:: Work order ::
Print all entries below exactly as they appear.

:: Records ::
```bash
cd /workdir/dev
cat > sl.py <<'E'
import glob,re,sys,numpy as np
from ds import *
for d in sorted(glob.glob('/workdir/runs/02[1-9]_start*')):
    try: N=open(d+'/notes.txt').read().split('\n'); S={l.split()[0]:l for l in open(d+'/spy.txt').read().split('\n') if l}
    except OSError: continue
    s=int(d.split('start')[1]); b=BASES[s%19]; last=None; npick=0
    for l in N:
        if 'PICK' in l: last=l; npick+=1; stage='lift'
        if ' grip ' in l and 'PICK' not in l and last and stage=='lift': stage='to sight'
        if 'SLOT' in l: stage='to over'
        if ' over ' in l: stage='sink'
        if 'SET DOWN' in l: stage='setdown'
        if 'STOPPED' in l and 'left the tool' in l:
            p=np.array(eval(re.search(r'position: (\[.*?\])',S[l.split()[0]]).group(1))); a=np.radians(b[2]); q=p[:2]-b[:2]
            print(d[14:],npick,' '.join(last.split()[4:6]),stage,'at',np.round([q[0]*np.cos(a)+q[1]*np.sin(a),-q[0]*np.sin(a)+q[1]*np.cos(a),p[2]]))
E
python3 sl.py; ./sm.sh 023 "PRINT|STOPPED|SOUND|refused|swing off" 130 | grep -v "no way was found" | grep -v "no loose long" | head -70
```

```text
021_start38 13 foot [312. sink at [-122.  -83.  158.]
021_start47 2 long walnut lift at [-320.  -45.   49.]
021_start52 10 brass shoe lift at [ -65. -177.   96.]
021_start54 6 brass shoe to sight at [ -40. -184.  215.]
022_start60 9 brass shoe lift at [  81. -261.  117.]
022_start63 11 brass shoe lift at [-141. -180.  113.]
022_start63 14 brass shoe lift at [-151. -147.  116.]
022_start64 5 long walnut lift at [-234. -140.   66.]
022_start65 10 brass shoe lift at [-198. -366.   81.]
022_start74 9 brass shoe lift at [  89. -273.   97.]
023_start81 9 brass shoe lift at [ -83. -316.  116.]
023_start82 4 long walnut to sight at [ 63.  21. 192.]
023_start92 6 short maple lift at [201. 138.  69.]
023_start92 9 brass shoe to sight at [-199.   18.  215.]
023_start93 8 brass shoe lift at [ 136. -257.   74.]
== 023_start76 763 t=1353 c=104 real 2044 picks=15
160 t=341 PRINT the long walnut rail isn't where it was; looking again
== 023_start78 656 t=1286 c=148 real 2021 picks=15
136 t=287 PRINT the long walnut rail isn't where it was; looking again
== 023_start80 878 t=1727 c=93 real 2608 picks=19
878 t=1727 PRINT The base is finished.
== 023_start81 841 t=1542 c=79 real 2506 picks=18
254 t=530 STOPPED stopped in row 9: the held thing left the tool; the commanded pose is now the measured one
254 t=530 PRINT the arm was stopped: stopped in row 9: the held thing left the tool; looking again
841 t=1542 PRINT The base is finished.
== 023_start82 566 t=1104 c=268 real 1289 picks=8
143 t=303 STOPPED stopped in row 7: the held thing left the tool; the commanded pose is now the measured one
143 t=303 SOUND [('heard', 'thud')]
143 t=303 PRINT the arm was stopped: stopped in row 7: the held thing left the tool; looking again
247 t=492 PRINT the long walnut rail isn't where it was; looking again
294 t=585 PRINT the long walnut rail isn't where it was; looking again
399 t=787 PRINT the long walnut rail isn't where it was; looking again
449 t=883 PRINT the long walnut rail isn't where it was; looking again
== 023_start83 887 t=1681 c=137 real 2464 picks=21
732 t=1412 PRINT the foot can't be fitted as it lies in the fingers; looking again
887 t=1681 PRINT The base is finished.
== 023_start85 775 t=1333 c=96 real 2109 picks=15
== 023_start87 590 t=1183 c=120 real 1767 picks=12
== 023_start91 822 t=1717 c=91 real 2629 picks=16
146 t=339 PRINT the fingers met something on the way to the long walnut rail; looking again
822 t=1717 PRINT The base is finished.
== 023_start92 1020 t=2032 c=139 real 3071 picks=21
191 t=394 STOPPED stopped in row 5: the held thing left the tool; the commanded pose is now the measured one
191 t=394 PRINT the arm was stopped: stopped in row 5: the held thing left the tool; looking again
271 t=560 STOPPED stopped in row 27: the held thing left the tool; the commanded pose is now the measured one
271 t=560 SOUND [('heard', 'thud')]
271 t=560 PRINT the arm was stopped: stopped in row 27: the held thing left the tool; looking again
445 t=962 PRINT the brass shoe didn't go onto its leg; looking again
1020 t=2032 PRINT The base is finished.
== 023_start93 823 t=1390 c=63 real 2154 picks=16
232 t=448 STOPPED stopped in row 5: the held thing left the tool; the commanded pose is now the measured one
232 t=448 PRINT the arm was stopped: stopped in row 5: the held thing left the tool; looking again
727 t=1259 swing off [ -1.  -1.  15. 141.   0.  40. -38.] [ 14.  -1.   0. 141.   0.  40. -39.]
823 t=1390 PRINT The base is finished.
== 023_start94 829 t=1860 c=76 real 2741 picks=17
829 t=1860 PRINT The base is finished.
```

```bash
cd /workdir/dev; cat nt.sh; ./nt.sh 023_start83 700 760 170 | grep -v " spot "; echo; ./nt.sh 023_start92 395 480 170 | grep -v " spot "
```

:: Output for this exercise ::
```bash
cd /workdir/dev
cat > sl.py <<'E'
import glob,re,sys,numpy as np
from ds import *
for d in sorted(glob.glob('/workdir/runs/02[1-9]_start*')):
    try: N=open(d+'/notes.txt').read().split('\n'); S={l.split()[0]:l for l in open(d+'/spy.txt').read().split('\n') if l}
    except OSError: continue
    s=int(d.split('start')[1]); b=BASES[s%19]; last=None; npick=0
    for l in N:
        if 'PICK' in l: last=l; npick+=1; stage='lift'
        if ' grip ' in l and 'PICK' not in l and last and stage=='lift': stage='to sight'
        if 'SLOT' in l: stage='to over'
        if ' over ' in l: stage='sink'
        if 'SET DOWN' in l: stage='setdown'
        if 'STOPPED' in l and 'left the tool' in l:
            p=np.array(eval(re.search(r'position: (\[.*?\])',S[l.split()[0]]).group(1))); a=np.radians(b[2]); q=p[:2]-b[:2]
            print(d[14:],npick,' '.join(last.split()[4:6]),stage,'at',np.round([q[0]*np.cos(a)+q[1]*np.sin(a),-q[0]*np.sin(a)+q[1]*np.cos(a),p[2]]))
E
python3 sl.py; ./sm.sh 023 "PRINT|STOPPED|SOUND|refused|swing off" 130 | grep -v "no way was found" | grep -v "no loose long" | head -70
```

```text
021_start38 13 foot [312. sink at [-122.  -83.  158.]
021_start47 2 long walnut lift at [-320.  -45.   49.]
021_start52 10 brass shoe lift at [ -65. -177.   96.]
021_start54 6 brass shoe to sight at [ -40. -184.  215.]
022_start60 9 brass shoe lift at [  81. -261.  117.]
022_start63 11 brass shoe lift at [-141. -180.  113.]
022_start63 14 brass shoe lift at [-151. -147.  116.]
022_start64 5 long walnut lift at [-234. -140.   66.]
022_start65 10 brass shoe lift at [-198. -366.   81.]
022_start74 9 brass shoe lift at [  89. -273.   97.]
023_start81 9 brass shoe lift at [ -83. -316.  116.]
023_start82 4 long walnut to sight at [ 63.  21. 192.]
023_start92 6 short maple lift at [201. 138.  69.]
023_start92 9 brass shoe to sight at [-199.   18.  215.]
023_start93 8 brass shoe lift at [ 136. -257.   74.]
== 023_start76 763 t=1353 c=104 real 2044 picks=15
160 t=341 PRINT the long walnut rail isn't where it was; looking again
== 023_start78 656 t=1286 c=148 real 2021 picks=15
136 t=287 PRINT the long walnut rail isn't where it was; looking again
== 023_start80 878 t=1727 c=93 real 2608 picks=19
878 t=1727 PRINT The base is finished.
== 023_start81 841 t=1542 c=79 real 2506 picks=18
254 t=530 STOPPED stopped in row 9: the held thing left the tool; the commanded pose is now the measured one
254 t=530 PRINT the arm was stopped: stopped in row 9: the held thing left the tool; looking again
841 t=1542 PRINT The base is finished.
== 023_start82 566 t=1104 c=268 real 1289 picks=8
143 t=303 STOPPED stopped in row 7: the held thing left the tool; the commanded pose is now the measured one
143 t=303 SOUND [('heard', 'thud')]
143 t=303 PRINT the arm was stopped: stopped in row 7: the held thing left the tool; looking again
247 t=492 PRINT the long walnut rail isn't where it was; looking again
294 t=585 PRINT the long walnut rail isn't where it was; looking again
399 t=787 PRINT the long walnut rail isn't where it was; looking again
449 t=883 PRINT the long walnut rail isn't where it was; looking again
== 023_start83 887 t=1681 c=137 real 2464 picks=21
732 t=1412 PRINT the foot can't be fitted as it lies in the fingers; looking again
887 t=1681 PRINT The base is finished.
== 023_start85 775 t=1333 c=96 real 2109 picks=15
== 023_start87 590 t=1183 c=120 real 1767 picks=12
== 023_start91 822 t=1717 c=91 real 2629 picks=16
146 t=339 PRINT the fingers met something on the way to the long walnut rail; looking again
822 t=1717 PRINT The base is finished.
== 023_start92 1020 t=2032 c=139 real 3071 picks=21
191 t=394 STOPPED stopped in row 5: the held thing left the tool; the commanded pose is now the measured one
191 t=394 PRINT the arm was stopped: stopped in row 5: the held thing left the tool; looking again
271 t=560 STOPPED stopped in row 27: the held thing left the tool; the commanded pose is now the measured one
271 t=560 SOUND [('heard', 'thud')]
271 t=560 PRINT the arm was stopped: stopped in row 27: the held thing left the tool; looking again
445 t=962 PRINT the brass shoe didn't go onto its leg; looking again
1020 t=2032 PRINT The base is finished.
== 023_start93 823 t=1390 c=63 real 2154 picks=16
232 t=448 STOPPED stopped in row 5: the held thing left the tool; the commanded pose is now the measured one
232 t=448 PRINT the arm was stopped: stopped in row 5: the held thing left the tool; looking again
727 t=1259 swing off [ -1.  -1.  15. 141.   0.  40. -38.] [ 14.  -1.   0. 141.   0.  40. -39.]
823 t=1390 PRINT The base is finished.
== 023_start94 829 t=1860 c=76 real 2741 picks=17
829 t=1860 PRINT The base is finished.
```

```bash
cd /workdir/dev; cat nt.sh; ./nt.sh 023_start83 700 760 170 | grep -v " spot "; echo; ./nt.sh 023_start92 395 480 170 | grep -v " spot "
```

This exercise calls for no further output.